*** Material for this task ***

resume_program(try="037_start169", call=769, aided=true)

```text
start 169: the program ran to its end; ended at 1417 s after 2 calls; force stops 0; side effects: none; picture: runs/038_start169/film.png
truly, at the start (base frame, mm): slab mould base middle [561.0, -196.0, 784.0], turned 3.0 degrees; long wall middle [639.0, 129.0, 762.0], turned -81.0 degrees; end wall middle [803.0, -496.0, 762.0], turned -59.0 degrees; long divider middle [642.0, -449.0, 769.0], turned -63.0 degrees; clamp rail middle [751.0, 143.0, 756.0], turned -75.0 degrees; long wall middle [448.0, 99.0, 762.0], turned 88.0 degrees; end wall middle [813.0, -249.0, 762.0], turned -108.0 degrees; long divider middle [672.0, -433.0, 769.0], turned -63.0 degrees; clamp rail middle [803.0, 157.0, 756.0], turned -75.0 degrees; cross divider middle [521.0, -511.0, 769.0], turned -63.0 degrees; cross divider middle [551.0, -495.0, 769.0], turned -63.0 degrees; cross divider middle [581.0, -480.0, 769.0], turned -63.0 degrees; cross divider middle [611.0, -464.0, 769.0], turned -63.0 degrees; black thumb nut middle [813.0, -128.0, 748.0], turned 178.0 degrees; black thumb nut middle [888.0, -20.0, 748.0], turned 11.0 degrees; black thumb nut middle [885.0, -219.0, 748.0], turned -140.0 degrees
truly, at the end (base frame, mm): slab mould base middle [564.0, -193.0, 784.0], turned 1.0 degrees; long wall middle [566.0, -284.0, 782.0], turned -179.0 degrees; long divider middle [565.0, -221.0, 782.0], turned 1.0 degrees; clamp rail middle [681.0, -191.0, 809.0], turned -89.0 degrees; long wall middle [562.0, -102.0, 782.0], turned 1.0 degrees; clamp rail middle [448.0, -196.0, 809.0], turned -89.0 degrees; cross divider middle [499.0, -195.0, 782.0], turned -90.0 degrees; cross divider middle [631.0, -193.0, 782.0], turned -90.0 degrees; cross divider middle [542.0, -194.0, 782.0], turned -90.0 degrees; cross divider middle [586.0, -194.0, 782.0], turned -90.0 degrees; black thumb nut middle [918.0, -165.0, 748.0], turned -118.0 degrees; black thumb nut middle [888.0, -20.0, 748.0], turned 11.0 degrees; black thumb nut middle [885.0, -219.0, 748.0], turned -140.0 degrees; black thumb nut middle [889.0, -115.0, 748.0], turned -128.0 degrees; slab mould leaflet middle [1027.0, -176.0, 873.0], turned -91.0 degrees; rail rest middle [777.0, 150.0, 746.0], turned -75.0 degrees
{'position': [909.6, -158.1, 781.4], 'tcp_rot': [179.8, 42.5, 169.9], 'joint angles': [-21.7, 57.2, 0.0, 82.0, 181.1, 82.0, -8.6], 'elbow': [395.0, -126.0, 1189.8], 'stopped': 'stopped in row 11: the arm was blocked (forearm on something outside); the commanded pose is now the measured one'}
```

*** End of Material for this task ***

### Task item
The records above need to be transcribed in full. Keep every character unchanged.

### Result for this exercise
resume_program(try="037_start169", call=769, aided=true)

```text
start 169: the program ran to its end; ended at 1417 s after 2 calls; force stops 0; side effects: none; picture: runs/038_start169/film.png
truly, at the start (base frame, mm): slab mould base middle [561.0, -196.0, 784.0], turned 3.0 degrees; long wall middle [639.0, 129.0, 762.0], turned -81.0 degrees; end wall middle [803.0, -496.0, 762.0], turned -59.0 degrees; long divider middle [642.0, -449.0, 769.0], turned -63.0 degrees; clamp rail middle [751.0, 143.0, 756.0], turned -75.0 degrees; long wall middle [448.0, 99.0, 762.0], turned 88.0 degrees; end wall middle [813.0, -249.0, 762.0], turned -108.0 degrees; long divider middle [672.0, -433.0, 769.0], turned -63.0 degrees; clamp rail middle [803.0, 157.0, 756.0], turned -75.0 degrees; cross divider middle [521.0, -511.0, 769.0], turned -63.0 degrees; cross divider middle [551.0, -495.0, 769.0], turned -63.0 degrees; cross divider middle [581.0, -480.0, 769.0], turned -63.0 degrees; cross divider middle [611.0, -464.0, 769.0], turned -63.0 degrees; black thumb nut middle [813.0, -128.0, 748.0], turned 178.0 degrees; black thumb nut middle [888.0, -20.0, 748.0], turned 11.0 degrees; black thumb nut middle [885.0, -219.0, 748.0], turned -140.0 degrees
truly, at the end (base frame, mm): slab mould base middle [564.0, -193.0, 784.0], turned 1.0 degrees; long wall middle [566.0, -284.0, 782.0], turned -179.0 degrees; long divider middle [565.0, -221.0, 782.0], turned 1.0 degrees; clamp rail middle [681.0, -191.0, 809.0], turned -89.0 degrees; long wall middle [562.0, -102.0, 782.0], turned 1.0 degrees; clamp rail middle [448.0, -196.0, 809.0], turned -89.0 degrees; cross divider middle [499.0, -195.0, 782.0], turned -90.0 degrees; cross divider middle [631.0, -193.0, 782.0], turned -90.0 degrees; cross divider middle [542.0, -194.0, 782.0], turned -90.0 degrees; cross divider middle [586.0, -194.0, 782.0], turned -90.0 degrees; black thumb nut middle [918.0, -165.0, 748.0], turned -118.0 degrees; black thumb nut middle [888.0, -20.0, 748.0], turned 11.0 degrees; black thumb nut middle [885.0, -219.0, 748.0], turned -140.0 degrees; black thumb nut middle [889.0, -115.0, 748.0], turned -128.0 degrees; slab mould leaflet middle [1027.0, -176.0, 873.0], turned -91.0 degrees; rail rest middle [777.0, 150.0, 746.0], turned -75.0 degrees
{'position': [909.6, -158.1, 781.4], 'tcp_rot': [179.8, 42.5, 169.9], 'joint angles': [-21.7, 57.2, 0.0, 82.0, 181.1, 82.0, -8.6], 'elbow': [395.0, -126.0, 1189.8], 'stopped': 'stopped in row 11: the arm was blocked (forearm on something outside); the commanded pose is now the measured one'}
```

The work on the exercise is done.